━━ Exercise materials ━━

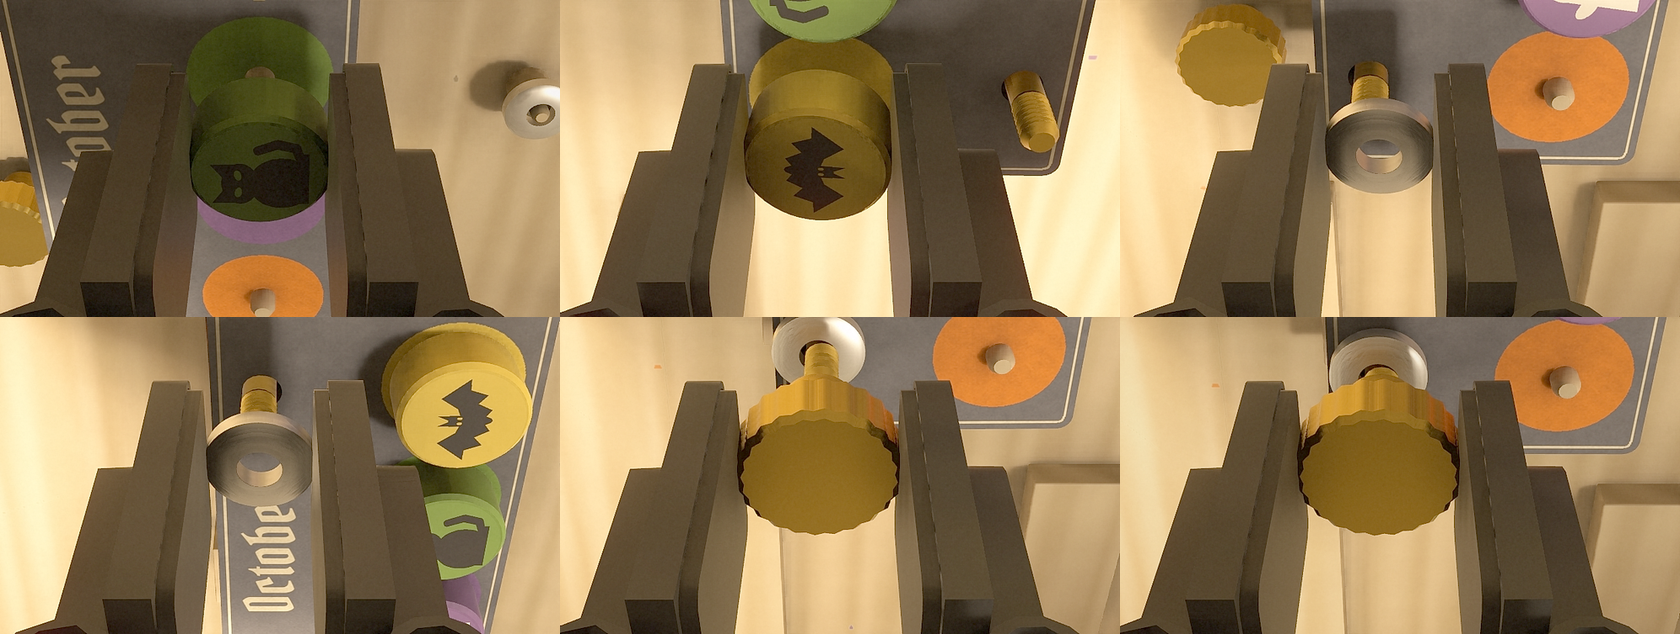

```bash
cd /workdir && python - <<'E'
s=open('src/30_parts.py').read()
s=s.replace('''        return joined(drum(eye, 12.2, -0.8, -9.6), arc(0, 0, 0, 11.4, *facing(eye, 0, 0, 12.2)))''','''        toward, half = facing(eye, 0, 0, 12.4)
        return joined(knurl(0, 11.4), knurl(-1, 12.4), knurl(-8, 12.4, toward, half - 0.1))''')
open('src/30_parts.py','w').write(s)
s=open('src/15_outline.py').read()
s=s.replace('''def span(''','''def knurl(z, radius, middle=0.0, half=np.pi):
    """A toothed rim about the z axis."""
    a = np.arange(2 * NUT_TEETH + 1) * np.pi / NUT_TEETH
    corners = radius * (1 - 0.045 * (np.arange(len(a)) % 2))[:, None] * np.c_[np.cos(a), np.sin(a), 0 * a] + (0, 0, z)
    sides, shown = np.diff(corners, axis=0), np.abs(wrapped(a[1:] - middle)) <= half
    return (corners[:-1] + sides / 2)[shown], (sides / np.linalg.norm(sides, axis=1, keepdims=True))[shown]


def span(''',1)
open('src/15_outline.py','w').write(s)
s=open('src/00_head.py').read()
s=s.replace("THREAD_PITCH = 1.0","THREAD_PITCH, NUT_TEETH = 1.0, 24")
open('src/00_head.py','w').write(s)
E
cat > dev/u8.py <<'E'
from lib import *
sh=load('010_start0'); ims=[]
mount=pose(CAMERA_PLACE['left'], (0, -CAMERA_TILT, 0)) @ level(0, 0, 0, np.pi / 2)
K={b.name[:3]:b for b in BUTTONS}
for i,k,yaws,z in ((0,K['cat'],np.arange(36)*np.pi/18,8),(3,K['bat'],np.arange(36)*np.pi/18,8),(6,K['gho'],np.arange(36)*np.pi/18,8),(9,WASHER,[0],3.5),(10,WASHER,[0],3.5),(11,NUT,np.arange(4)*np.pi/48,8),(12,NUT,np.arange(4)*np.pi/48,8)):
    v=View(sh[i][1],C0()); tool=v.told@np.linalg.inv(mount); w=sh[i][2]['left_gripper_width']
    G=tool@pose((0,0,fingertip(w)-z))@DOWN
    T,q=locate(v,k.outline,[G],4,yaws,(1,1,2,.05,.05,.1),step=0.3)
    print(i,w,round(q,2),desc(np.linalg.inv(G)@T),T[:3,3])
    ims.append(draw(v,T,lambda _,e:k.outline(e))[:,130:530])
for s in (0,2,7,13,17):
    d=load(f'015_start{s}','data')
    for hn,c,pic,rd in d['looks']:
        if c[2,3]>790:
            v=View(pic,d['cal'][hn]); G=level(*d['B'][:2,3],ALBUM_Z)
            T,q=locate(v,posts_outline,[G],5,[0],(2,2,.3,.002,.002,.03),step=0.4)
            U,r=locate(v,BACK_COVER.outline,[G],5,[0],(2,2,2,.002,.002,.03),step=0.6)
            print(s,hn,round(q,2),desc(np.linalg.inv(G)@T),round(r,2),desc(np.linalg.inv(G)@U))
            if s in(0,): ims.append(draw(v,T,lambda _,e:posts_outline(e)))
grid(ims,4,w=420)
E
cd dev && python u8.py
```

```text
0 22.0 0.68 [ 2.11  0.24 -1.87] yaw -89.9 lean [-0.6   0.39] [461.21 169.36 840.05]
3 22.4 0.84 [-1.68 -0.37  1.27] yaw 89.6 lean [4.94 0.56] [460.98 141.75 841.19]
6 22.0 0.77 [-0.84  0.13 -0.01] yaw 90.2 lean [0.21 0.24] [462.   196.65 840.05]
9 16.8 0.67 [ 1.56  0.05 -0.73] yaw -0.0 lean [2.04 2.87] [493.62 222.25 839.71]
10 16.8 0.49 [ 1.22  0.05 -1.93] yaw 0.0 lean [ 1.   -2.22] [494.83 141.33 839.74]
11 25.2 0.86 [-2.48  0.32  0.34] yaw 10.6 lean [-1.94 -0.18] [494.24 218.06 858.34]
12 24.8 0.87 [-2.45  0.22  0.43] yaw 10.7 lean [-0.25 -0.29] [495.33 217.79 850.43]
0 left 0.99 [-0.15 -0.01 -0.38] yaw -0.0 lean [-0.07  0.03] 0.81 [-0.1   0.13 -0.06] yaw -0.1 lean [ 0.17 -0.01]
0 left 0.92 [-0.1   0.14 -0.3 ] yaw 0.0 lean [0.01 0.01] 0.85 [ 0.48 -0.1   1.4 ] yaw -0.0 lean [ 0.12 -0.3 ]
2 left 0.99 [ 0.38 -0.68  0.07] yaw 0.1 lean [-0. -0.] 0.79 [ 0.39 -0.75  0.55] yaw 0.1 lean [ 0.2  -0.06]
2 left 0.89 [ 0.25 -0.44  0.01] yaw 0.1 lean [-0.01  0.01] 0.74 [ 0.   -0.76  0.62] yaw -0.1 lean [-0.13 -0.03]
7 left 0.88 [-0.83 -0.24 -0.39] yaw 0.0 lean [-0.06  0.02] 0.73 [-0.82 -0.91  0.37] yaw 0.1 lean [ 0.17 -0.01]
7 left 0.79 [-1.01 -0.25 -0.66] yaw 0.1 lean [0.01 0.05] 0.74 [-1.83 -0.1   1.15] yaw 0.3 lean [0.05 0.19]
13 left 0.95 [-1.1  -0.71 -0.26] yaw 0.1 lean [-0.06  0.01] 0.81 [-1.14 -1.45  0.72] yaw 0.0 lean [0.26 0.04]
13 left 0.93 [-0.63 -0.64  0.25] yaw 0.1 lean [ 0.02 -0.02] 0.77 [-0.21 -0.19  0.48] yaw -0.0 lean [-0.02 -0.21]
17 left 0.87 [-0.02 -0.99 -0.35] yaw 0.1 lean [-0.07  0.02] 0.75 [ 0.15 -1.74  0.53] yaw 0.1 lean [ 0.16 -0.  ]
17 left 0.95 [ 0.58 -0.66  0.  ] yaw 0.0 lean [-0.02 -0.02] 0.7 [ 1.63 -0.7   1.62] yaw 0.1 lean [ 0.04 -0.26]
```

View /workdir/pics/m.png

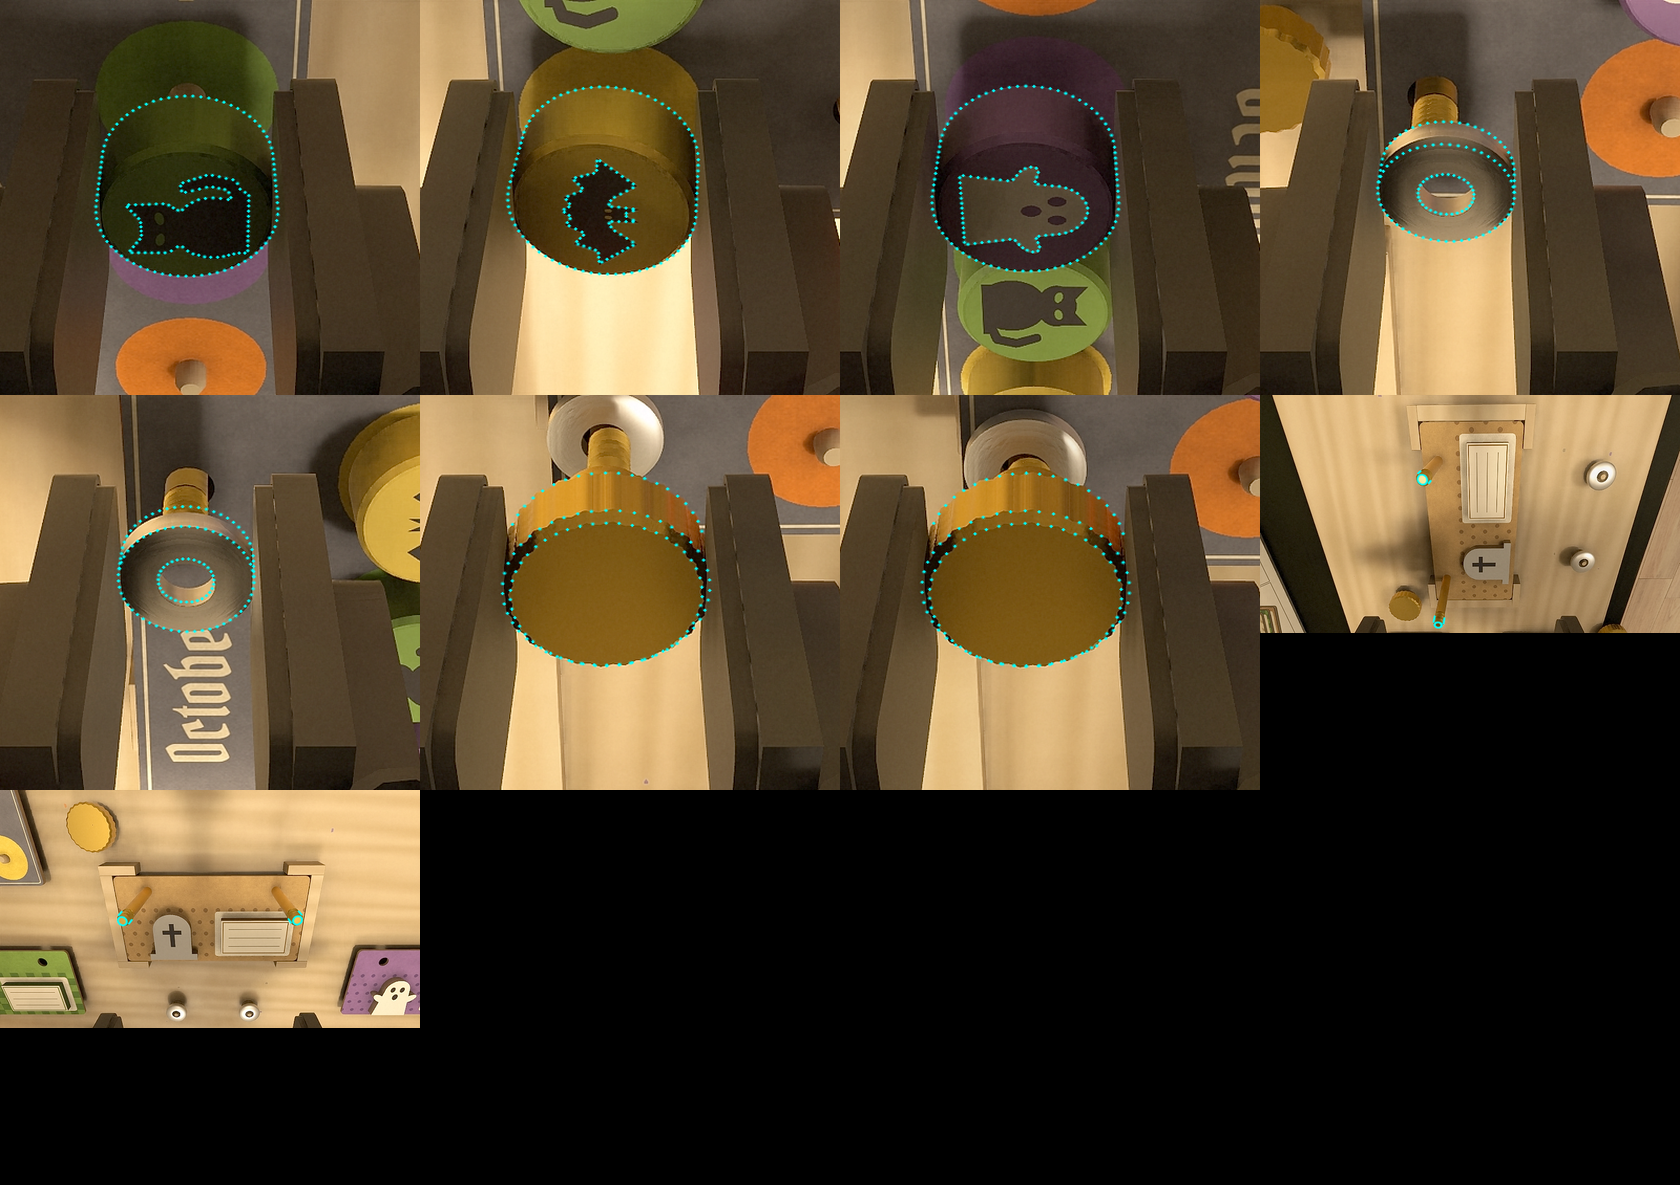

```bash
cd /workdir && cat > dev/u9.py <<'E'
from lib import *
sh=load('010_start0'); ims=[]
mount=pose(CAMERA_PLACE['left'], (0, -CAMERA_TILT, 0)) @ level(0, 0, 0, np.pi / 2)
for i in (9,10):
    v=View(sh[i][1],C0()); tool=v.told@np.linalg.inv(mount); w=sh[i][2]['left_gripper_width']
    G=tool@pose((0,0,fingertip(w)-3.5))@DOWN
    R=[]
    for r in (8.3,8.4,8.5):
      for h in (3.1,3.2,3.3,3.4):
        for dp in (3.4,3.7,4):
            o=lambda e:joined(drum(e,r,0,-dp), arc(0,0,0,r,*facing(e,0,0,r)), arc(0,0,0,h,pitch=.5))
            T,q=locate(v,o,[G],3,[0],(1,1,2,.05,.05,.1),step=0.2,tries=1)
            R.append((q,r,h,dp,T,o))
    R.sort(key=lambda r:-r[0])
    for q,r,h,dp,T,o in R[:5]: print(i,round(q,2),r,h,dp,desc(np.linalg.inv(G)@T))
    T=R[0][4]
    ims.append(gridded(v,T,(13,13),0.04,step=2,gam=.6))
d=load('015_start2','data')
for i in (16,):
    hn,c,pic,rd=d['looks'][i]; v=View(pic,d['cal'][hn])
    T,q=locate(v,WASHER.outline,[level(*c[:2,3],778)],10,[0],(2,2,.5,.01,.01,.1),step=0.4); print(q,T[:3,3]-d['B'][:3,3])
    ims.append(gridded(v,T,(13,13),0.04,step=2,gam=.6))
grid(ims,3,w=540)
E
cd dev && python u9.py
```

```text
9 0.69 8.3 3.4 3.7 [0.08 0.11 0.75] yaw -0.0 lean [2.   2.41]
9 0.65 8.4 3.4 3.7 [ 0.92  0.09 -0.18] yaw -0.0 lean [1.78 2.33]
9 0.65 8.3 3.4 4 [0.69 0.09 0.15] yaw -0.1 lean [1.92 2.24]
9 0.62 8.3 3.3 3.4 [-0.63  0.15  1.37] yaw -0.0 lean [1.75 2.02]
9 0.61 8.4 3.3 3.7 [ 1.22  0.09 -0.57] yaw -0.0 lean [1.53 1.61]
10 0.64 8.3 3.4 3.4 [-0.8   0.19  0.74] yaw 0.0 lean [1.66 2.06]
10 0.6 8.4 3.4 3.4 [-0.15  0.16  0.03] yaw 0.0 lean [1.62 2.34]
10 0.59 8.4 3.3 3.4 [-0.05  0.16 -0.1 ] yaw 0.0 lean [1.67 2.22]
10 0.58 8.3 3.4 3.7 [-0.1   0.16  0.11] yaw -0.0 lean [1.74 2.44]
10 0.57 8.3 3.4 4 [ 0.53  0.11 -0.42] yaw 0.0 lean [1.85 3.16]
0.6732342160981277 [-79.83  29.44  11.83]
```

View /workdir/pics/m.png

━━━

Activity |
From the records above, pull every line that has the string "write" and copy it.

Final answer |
open('src/30_parts.py','w').write(s)
open('src/15_outline.py','w').write(s)
open('src/00_head.py','w').write(s)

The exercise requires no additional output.